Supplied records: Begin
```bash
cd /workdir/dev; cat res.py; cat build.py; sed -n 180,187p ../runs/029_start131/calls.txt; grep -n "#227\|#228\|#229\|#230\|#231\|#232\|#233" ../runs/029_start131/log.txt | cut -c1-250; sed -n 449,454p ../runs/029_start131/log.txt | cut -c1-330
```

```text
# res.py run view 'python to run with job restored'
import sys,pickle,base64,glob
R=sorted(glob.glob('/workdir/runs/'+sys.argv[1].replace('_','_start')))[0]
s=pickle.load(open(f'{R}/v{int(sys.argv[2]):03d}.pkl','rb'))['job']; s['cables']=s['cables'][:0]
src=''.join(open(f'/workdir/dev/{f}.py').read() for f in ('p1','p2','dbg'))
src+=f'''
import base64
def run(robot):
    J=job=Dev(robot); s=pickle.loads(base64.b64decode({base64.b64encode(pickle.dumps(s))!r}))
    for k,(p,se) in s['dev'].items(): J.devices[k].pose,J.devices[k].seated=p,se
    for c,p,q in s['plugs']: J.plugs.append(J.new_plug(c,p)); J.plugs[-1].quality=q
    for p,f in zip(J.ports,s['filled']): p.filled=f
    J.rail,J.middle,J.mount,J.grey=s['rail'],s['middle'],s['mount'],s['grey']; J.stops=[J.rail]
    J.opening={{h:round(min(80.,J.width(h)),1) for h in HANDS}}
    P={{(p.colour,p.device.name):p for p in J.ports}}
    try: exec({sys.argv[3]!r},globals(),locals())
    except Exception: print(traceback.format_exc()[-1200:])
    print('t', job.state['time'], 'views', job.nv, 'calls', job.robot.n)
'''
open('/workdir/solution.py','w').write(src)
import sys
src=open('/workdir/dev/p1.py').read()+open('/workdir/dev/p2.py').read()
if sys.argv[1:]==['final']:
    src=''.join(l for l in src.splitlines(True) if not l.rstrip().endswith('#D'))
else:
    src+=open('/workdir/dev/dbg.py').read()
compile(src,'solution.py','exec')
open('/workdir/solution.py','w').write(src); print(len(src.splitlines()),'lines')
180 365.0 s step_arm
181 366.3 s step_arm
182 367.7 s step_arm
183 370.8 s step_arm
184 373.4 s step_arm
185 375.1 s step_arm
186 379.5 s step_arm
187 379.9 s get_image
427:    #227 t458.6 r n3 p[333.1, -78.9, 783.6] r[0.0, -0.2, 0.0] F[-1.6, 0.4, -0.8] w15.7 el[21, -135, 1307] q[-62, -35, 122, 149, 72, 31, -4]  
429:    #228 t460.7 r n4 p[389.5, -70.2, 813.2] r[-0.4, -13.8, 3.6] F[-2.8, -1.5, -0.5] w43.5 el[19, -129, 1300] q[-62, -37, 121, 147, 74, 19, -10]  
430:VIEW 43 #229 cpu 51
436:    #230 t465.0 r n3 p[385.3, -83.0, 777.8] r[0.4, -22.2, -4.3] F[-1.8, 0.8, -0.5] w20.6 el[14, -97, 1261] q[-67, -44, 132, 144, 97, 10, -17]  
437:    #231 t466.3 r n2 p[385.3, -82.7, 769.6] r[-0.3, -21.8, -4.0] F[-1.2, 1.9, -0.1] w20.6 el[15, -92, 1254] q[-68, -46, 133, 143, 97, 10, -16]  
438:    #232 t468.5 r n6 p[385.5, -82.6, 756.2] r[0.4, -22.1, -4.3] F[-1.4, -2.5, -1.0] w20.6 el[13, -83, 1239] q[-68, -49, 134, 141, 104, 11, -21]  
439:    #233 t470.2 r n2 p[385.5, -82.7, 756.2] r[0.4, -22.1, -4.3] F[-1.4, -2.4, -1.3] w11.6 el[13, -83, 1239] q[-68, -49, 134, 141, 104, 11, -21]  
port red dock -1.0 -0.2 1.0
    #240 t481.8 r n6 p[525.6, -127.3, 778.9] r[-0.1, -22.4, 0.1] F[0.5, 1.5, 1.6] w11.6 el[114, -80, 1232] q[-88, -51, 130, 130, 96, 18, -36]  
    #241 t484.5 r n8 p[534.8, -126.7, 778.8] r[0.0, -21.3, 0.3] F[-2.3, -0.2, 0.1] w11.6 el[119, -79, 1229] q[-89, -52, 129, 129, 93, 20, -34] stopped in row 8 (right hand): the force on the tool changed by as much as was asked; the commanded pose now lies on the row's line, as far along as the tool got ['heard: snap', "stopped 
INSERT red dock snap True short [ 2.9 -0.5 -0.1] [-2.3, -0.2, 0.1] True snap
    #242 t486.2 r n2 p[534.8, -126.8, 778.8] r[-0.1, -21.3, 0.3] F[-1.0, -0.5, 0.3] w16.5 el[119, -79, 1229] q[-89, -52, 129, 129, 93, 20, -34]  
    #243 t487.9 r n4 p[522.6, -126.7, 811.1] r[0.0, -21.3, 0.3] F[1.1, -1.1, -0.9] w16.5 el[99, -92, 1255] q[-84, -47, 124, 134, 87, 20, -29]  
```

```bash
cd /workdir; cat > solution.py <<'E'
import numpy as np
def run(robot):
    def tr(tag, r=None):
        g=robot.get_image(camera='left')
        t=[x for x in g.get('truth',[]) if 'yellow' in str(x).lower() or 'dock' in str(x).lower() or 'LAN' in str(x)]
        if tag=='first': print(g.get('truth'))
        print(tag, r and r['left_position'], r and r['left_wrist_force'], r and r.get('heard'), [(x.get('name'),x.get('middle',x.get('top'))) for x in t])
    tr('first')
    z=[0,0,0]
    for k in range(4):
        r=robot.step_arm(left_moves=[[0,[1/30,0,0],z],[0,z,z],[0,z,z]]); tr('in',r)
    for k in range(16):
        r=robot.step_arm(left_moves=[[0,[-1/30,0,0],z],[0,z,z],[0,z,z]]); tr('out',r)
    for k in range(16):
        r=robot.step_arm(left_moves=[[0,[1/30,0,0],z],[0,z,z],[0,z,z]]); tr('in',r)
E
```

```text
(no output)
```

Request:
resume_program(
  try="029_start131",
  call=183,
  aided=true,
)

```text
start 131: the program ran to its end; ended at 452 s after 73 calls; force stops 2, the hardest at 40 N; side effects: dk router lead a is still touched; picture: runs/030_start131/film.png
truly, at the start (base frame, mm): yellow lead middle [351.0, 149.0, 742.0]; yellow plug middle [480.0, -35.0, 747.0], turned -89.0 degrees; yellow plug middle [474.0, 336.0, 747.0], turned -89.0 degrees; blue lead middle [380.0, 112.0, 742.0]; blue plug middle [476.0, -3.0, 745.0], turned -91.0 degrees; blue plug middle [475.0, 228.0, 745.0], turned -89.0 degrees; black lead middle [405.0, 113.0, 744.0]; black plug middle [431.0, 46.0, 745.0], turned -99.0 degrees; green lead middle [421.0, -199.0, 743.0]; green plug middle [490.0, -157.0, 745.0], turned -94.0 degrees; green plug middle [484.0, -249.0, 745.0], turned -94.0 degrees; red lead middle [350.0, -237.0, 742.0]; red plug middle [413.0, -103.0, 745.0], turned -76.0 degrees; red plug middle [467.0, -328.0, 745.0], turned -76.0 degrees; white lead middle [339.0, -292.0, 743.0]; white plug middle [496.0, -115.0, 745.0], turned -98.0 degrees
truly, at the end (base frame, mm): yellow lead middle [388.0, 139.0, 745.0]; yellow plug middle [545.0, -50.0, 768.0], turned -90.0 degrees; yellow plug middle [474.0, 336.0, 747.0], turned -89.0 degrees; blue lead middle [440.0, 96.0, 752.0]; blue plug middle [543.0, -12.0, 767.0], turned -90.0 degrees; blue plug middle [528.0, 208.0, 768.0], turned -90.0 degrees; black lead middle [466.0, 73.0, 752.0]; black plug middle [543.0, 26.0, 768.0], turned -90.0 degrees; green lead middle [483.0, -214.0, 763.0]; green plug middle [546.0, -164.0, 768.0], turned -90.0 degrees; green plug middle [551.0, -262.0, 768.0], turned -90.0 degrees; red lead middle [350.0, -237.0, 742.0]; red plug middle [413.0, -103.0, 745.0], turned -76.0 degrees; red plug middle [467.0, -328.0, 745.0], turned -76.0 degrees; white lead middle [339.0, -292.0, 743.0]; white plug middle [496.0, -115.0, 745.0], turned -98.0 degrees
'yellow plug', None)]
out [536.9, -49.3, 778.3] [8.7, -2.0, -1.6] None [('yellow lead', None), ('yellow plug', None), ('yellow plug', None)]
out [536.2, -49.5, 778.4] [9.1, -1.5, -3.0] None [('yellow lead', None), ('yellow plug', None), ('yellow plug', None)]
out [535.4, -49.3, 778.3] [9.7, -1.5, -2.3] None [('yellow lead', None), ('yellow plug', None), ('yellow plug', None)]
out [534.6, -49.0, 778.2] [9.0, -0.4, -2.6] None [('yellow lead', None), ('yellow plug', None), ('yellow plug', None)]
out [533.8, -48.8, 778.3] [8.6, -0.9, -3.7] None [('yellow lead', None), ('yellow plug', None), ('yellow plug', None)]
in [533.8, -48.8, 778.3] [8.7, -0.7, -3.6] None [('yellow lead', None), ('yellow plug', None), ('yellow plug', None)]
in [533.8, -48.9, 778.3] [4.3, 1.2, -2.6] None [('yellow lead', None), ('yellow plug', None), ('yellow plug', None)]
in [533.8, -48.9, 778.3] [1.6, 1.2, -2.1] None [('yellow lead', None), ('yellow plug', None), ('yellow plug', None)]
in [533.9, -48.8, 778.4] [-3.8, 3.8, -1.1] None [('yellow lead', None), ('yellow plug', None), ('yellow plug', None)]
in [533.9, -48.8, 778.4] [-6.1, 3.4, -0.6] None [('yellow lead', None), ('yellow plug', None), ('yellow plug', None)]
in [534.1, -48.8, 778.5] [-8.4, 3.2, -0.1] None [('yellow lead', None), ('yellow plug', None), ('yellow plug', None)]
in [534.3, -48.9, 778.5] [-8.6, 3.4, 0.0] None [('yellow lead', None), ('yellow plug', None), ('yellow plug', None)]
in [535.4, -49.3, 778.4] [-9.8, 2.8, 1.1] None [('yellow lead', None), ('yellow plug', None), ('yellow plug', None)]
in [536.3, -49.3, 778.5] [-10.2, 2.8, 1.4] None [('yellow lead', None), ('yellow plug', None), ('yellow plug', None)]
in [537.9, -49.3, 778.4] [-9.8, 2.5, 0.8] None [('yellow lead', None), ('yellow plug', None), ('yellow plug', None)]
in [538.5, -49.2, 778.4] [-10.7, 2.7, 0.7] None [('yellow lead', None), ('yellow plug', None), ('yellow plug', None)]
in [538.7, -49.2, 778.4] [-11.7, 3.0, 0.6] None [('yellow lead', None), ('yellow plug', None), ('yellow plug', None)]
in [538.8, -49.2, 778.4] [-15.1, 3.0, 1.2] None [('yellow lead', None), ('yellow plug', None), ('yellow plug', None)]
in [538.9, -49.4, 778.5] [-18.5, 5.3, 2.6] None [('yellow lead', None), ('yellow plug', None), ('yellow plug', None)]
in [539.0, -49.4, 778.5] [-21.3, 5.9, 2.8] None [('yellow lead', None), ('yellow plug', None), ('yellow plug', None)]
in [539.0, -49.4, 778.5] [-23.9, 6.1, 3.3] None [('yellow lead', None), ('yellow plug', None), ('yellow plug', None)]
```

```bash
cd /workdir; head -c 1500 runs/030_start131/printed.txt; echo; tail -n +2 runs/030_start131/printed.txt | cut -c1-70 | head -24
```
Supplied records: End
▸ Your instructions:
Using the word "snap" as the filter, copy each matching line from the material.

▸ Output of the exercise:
    #241 t484.5 r n8 p[534.8, -126.7, 778.8] r[0.0, -21.3, 0.3] F[-2.3, -0.2, 0.1] w11.6 el[119, -79, 1229] q[-89, -52, 129, 129, 93, 20, -34] stopped in row 8 (right hand): the force on the tool changed by as much as was asked; the commanded pose now lies on the row's line, as far along as the tool got ['heard: snap', "stopped 
INSERT red dock snap True short [ 2.9 -0.5 -0.1] [-2.3, -0.2, 0.1] True snap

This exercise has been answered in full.